Нигли перестала перемещаться по комнате и села в кресло.
– Слишком притянуто, – покачала она головой. – Люди склонны прощать и забывать со временем очень многие обиды.
– Правда?
– В большинстве случаев.
Ричер смерил ее недоверчивым взглядом.
– Однако в тебе осталось что-то, что заставляет избегать прикосновения посторонних.
В комнате стало тихо.
– Ну хорошо, – согласилась она. – Я не так выразилась. Нормальные люди обычно все прощают или забывают.
– Нормальные люди не похищают женщин, не отрезают пальцы незнакомцам и, тем более, не стреляют в них.
Нигли кивнула.
– Ну хорошо, – повторила она. – Это только теория. Куда мы с ней можем отправиться?
– Наверное, к самому Армстронгу, – предположил Ричер. – Но разговор с вице-президентом получится нелегкий. И помнит ли он о том случае? Если он унаследовал от своего отца такой характер, из-за которого увольняют из армии, скорее всего, он дрался в юности несколько десятков раз. Он крупный парень. Может быть, ему частенько приходилось нагонять страх на окрестности, пока он не научился управлять своими эмоциями.
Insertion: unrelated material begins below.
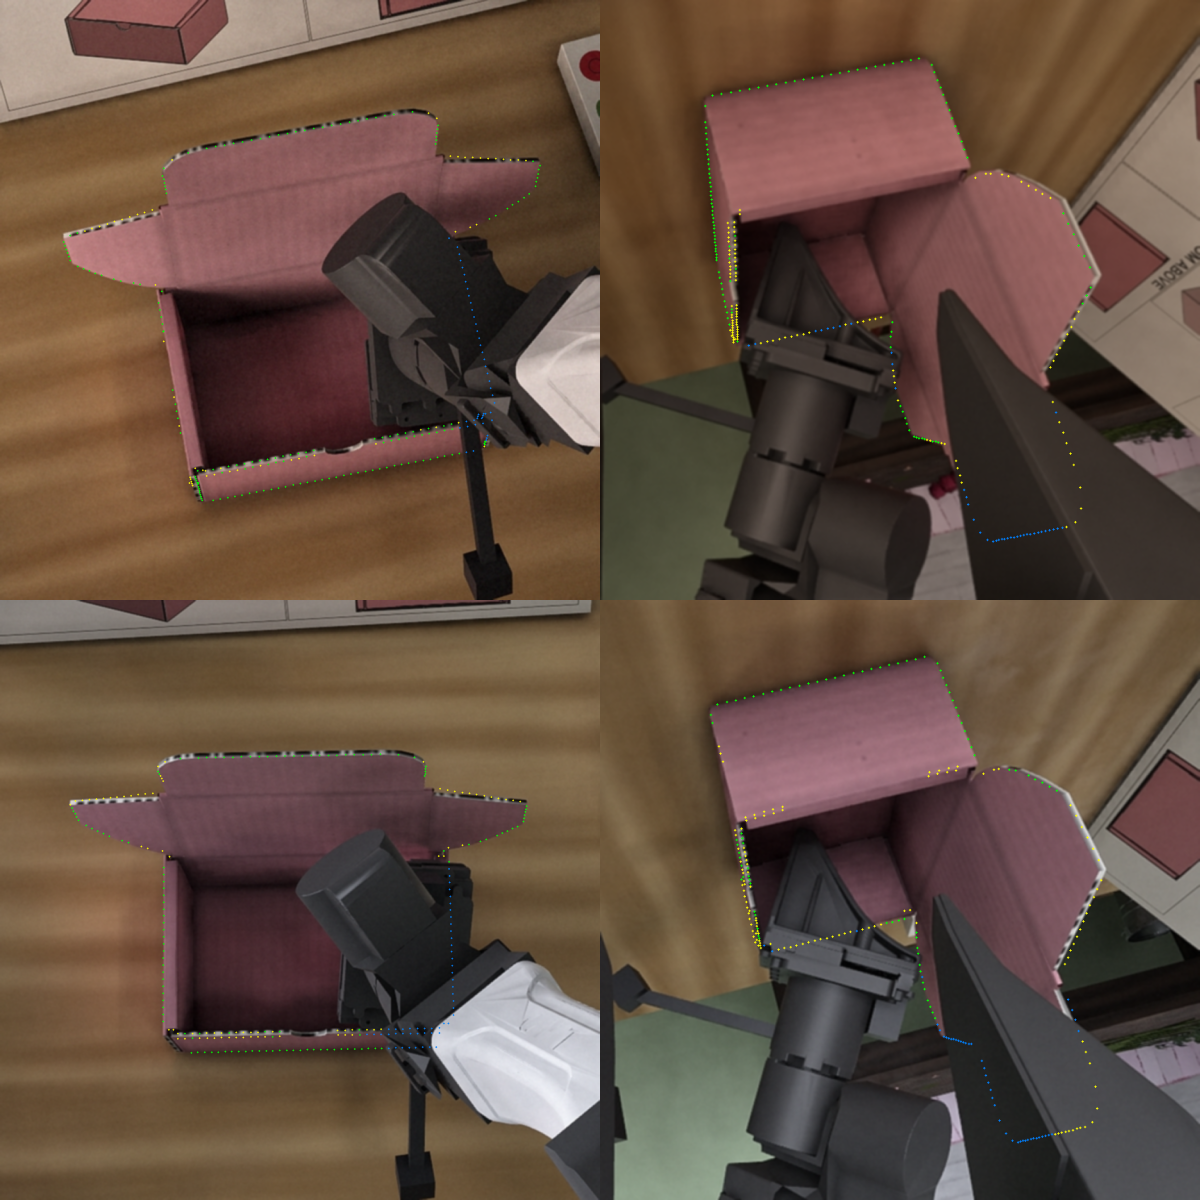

– А что ты думаешь насчет его жены? Они живут вместе уже долгое время.
Ричер промолчал.
– Нам пора, – напомнила Нигли. – В семь часов мы встречаемся с Бэнноном. Стоит ли сообщать ему о наших планах?
– Нет, – отмахнулся Ричер. – Да он и не станет слушать нас.
– Прими душ, – посоветовала Нигли.
Ричер кивнул.
– Хорошо, но сначала кое-что другое. То, из-за чего я не мог заснуть ночью целый час. Теперь меня это тревожит. Это «что-то» находится не здесь, или мы просто чего-то не успели сделать.
Нигли пожала плечами:
– Ну ладно. Я подумаю, что тебя могло так расстроить. А ты пока что готовься на выход.
* * *
Джек надел последний из костюмов Джо, темно-серый и гладкий, как шелк. Рубашка также оказалась последней, сильно накрахмаленная и белая, словно только что выпавший снег. А на темно-синем галстуке (и опять-таки последнем!) виднелся замысловатый узор, но если приглядеться к нему повнимательней, то можно было определить, что на рисунке изображена повторяющаяся крохотная картинка: рука питчера, схватившая мяч и готовящаяся бросить его.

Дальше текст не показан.